In the case of Kosovo, a humanitarian intervention was effective in preventing a potential genocide from occurring before it happened. It was reasonable to believe, given Serbia’s recent history of ethnic cleansing, that Kosovo’s ethnic Albanians were at grave risk. But the complexity of the situation must be understood: intervention was blocked by the UN Security Council, and NATO was forced to act unilaterally.

The implicit rationale for NATO activity was that the Security Council had been derelict in its responsibilities. This dereliction did not change the urgency of the situation or make it any less justifiable to intervene; rather, it shifted the responsibility to other willing parties, just as responsibility shifts to the ICC when national governments refuse to prosecute certain crimes that fall under their jurisdiction (see “The International Criminal Court (ICC)”).

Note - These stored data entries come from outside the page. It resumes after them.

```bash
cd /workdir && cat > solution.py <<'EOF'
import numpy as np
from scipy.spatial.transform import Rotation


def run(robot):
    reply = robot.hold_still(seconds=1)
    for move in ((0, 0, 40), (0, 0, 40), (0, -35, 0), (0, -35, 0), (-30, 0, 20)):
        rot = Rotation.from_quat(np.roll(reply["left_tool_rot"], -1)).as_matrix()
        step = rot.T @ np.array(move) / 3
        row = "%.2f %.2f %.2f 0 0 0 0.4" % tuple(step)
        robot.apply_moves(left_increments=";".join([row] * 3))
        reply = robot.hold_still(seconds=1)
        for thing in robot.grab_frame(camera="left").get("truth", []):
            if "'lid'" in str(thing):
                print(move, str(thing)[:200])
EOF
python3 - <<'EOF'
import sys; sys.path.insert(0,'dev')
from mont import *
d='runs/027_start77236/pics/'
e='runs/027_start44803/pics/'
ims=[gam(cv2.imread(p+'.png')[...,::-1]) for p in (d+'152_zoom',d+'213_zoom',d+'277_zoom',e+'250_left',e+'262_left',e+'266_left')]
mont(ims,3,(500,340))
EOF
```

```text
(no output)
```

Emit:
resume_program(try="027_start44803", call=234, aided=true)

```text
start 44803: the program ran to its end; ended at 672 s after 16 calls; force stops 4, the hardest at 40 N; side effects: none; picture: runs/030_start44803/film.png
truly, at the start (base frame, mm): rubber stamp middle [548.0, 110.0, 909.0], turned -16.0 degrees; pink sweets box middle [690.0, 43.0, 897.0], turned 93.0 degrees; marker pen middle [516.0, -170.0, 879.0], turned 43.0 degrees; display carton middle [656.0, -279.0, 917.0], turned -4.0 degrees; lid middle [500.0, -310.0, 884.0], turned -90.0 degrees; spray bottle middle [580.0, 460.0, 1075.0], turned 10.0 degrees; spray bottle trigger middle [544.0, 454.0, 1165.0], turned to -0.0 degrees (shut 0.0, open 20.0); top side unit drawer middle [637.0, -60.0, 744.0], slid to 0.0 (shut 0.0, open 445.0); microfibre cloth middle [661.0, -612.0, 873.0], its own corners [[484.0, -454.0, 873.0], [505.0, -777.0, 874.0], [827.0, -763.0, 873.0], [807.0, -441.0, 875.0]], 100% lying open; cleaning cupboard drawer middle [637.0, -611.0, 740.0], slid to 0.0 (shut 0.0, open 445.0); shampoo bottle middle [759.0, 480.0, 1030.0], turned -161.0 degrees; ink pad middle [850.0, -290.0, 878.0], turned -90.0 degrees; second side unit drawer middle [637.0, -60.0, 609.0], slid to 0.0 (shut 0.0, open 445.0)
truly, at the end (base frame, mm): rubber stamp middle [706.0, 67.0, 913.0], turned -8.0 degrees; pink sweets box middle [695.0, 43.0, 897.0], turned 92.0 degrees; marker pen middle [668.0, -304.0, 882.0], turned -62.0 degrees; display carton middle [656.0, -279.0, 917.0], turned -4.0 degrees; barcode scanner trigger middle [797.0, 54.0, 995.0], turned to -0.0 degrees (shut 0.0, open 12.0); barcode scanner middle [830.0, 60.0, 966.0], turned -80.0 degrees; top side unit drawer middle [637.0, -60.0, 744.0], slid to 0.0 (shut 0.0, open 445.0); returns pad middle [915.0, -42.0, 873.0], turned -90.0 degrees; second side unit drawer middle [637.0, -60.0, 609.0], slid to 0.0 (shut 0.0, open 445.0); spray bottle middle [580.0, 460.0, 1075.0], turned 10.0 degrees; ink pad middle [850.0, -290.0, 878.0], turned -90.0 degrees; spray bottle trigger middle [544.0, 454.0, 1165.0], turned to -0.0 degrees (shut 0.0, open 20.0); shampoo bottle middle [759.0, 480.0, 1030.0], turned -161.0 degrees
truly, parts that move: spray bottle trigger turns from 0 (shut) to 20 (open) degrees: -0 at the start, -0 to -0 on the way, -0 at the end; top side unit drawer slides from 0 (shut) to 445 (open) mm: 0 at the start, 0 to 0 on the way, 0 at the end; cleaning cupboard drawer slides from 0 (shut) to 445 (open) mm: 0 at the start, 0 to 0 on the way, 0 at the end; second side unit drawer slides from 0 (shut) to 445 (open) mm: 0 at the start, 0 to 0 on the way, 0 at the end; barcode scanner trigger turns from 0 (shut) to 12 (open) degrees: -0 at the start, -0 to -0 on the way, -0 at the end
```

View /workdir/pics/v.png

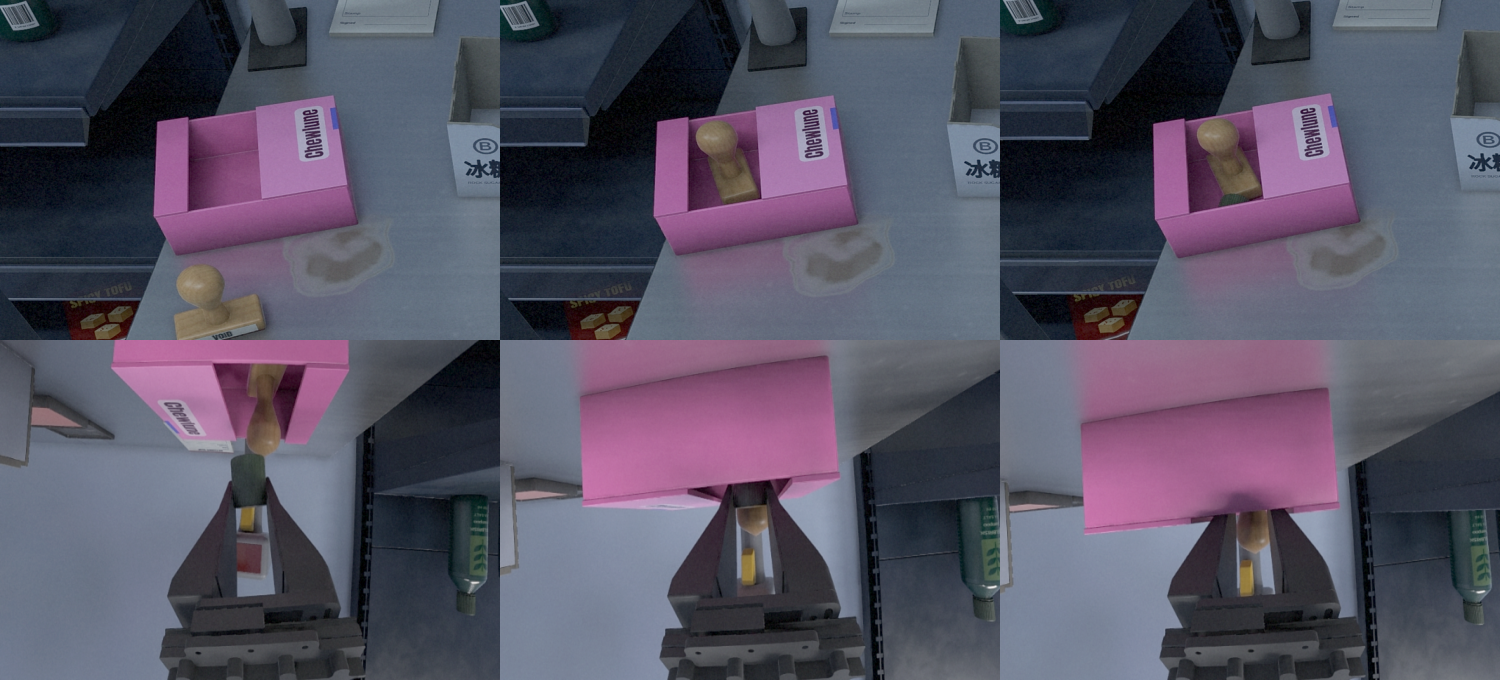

In the end, the mission’s success was its own justification. In the eyes of many, this is true for all humanitarian interventions. In the nineteenth century, the British statesman Sir William V. Harcourt argued, “As in the case of revolution, its [intervention’s] essence is its illegality and its justification is its success.”1 While this principle may be true, it does not make it any easier for policymakers to judge when intervention is appropriate before undertaking it.

Although the twentieth century saw an increasing number of precedents, such as Congo in 1961 (approved by the UN) and Bangladesh in 1971 (which was roundly condemned) and gradually more widespread acceptance of the notion of humanitarian intervention, most experts believe intervention will remain a rarely employed last resort. Even the success of Kosovo is sobering: “NATO’s decision to rely on air strikes rather than ground forces also led many to conclude that major powers remain so intolerant of casualties that humanitarian interventions will remain rare.2

Cynics maintain that the primary consideration for countries to intervene will always be the extent to which their own strategic interests are at stake. This explains the reluctance of the West to intervene in African genocides, such as those in Rwanda and Darfur, where few strategic interests are at stake. When the international community wants to intervene, the institutional mechanisms that facilitate interventionist actions through the UN are relatively weak.3

The proper scope of humanitarian intervention will remain an important question for the 21st century, as the international community continues to debate proactive ways to prevent the most egregious violations of human rights, particularly in the case of genocide.


1  de Waal.

2  Dietrich.

3  Donnelly 169-170; Falk 178-183.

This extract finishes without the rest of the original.